Vodafone's Read perturbed as UK rations Huawei usage

Vodafone’s Read perturbed as UK rations Huawei usage

Source: Vodafone / Flickr

In late‑January 2020, the UK government publicly confirmed that it was not minded to impose an outright ban on the use of equipment from Huawei Technologies. Based on advice from the National Security Council (NSC), the country is to impose restrictions on the use of technology from any entity considered a “high‑risk vendor” (HRV), with the Chinese giant the clear principal subject of the policy.

The ostensible headline impact is the capping of the collective presence of any technology provided by vendors considered a high risk to infrastructure security at 35%. Implementation of the limit will inevitably prove complicated and intricate, and while detailed (and often prescriptive) initial guidance has been issued to the industry on the expected outcomes and impacts of the decision (see below), fully codified rules are yet to be completed.

With its initial statement of intent, the government is targeting three specific objectives:

  1. A fundamental upgrade of security for all UK operators.
  2. A drastic shake up of the supply chain.
  3. Managing specific HRVs.

Publication of the planned restrictions and guidelines enabled all sides to claim victory, and prompted considerable speculation on the likely changes in the UK telecoms ecosystem.

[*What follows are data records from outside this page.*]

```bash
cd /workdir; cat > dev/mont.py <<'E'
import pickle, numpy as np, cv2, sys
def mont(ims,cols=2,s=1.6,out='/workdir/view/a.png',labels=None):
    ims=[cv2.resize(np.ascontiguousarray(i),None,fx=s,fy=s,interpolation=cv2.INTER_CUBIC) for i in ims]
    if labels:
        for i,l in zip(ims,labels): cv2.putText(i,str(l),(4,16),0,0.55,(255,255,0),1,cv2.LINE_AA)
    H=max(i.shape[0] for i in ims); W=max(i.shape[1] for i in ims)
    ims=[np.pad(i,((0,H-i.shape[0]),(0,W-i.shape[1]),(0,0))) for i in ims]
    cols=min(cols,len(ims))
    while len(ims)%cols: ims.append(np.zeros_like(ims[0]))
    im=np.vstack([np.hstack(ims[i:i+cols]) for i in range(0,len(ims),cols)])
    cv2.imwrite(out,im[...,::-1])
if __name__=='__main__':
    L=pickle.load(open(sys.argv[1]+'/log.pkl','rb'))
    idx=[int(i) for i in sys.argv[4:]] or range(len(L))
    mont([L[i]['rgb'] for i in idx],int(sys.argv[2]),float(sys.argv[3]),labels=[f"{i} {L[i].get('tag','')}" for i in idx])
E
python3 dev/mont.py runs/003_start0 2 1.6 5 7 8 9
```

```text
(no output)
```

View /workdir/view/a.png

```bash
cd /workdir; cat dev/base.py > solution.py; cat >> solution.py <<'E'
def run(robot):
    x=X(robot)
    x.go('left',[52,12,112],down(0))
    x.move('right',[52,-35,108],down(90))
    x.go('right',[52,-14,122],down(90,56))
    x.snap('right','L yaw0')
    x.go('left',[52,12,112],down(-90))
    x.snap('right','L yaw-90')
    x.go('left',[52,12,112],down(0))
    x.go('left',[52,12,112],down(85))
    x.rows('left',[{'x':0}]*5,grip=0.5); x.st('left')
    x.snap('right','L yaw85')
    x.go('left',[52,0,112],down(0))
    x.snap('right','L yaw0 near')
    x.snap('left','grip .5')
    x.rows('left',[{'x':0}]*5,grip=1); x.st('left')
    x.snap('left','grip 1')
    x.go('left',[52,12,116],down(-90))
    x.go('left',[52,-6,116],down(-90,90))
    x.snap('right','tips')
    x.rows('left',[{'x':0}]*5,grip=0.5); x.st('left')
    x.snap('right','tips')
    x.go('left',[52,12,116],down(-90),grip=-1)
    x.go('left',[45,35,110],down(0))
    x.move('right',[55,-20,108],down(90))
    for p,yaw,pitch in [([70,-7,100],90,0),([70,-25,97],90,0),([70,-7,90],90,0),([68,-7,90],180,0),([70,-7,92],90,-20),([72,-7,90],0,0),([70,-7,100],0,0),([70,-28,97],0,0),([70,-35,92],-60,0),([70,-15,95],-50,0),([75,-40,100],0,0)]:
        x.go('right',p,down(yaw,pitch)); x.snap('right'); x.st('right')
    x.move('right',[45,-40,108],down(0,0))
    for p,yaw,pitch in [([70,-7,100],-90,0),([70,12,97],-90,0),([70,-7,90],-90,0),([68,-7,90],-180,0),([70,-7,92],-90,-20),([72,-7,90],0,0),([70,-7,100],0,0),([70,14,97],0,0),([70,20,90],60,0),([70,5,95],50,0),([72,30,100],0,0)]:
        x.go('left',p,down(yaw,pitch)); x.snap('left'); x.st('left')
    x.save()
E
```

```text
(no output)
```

Beyond the hot-takes, however, there are likely to be serious implications for operators, vendors large and small, and the political and regulatory overseers of the sector. These will ultimately flow from the final determinations of the security authorities and how they are implemented by the government.

At this stage, the government has officially decided there is a problem, and promised a solution. It has not yet finalised how it intends to fix it.

Pain and potential reverberate across the sector

With dumb equipment rapidly becoming scarcer in modern networks, major operators that are heavily reliant on Huawei — particularly UK incumbent BT Group’s EE and Openreach businesses, and potentially TalkTalk and Three UK — look set for a painful, multi‑year crash diet. BT is already warning of a £500m (€597m) financial hit over the coming five years (BTwatch, #309).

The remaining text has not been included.